By Erica Cohen
On November 1, 2012 the government announced a temporary increase in Medicaid primary care payments to physicians as part of Obamacare. The rates will match Medicare payments, which are higher, from January 1, 2013 through December 31, 2014. The goal is to induce more physicians to participate, which makes sense. There will be many more Medicaid patents, and we already have too few participating providers. However, the increase may not work as planned.
The temporary rate hike is unlikely to convince providers who do not currently accept Medicaid to change their mind. The winners will be providers who already accept Medicaid, since their reimbursement may be even higher than private payer rates.
Although Medicaid reimbursement rates vary by state, the national average for physician services is only two-thirds of the Medicare rate. The increase in reimbursement is intended to improve access to treatment for Medicaid patients and encourage preventative care to avoid serious illness and costly hospitalization.
Although an increase in Medicaid reimbursement may seem like a welcome incentive for physicians, it is a short-term inducement that fails to consider how physicians will continue to treat Medicaid patients once the reimbursement rates return to baseline after 2014.The final rule provides increased rates for a mere two years, which isn’t nearly enough time to encourage Medicaid participation by those physicians who have already opted out.
Additionally, the increased reimbursement is available only to physicians who specialize in family medicine, general internal medicine, and pediatric medicine – with some exceptions for certain subspecialists, like pediatric cardiologists, who provide primary care within their scope of their practice.
Medicaid patients are typically sicker than privately insured patients, which means they are likely to require more time and energy from providers. Given that there is a significant physician shortage, many providers are even less likely to accept sicker, more time-consuming patients when they already have too many to manage. Furthermore, while approximately 74% of physicians accept Medicaid, only 64% are accepting new Medicaid patients due to declining reimbursements.
Long-term Medicaid reform is the only solution to this problem. While many oppose Medicaid expansion, studies show that Medicaid improves access to care, results in less medical debt, and lowers mortality rates.

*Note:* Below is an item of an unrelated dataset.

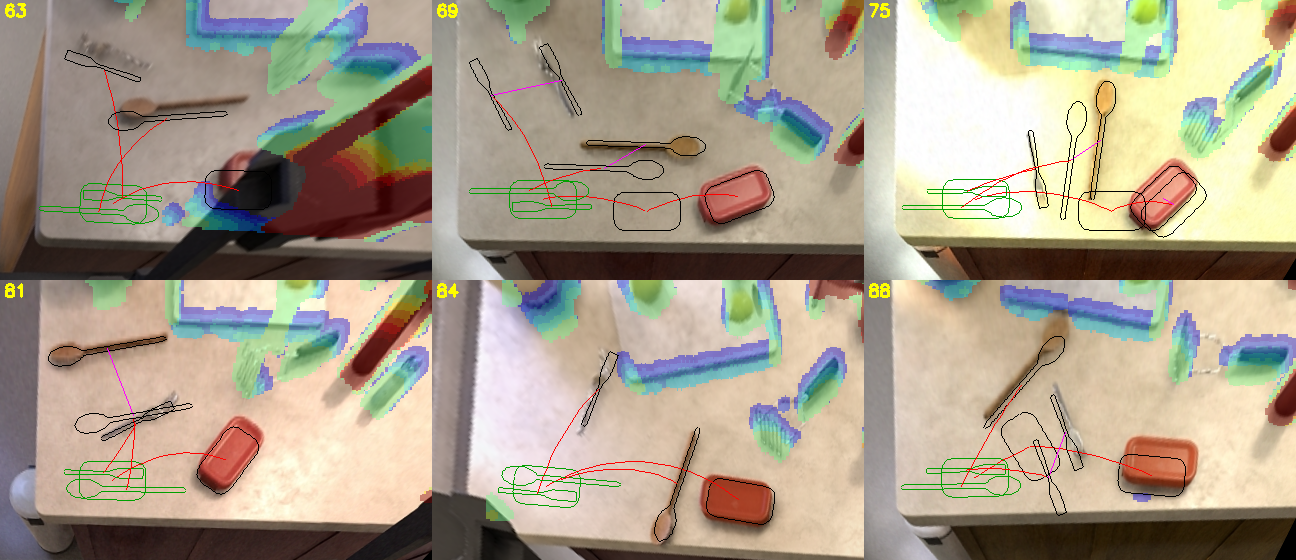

A Harvard School of Public Health report released in August 2012 found that in three states (Arizona, Maine, and New York) that had expanded Medicaid, the death rates declined on average by more than 6% per year compared with a 0% reduction in neighboring states that did not expand Medicaid. Translated into raw numbers, for every 176 people who gained coverage, one death per year was avoided.
Medicaid expansion will only be effective if reimbursement rates are increased indefinitely and the physician shortage is eliminated. While upfront costs are significant, cost savings from reduction in long-term serious illness and hospital inpatient stays could be significant.
The temporary increase in Medicaid reimbursement under Obamacare is a Band-Aid on a gaping wound.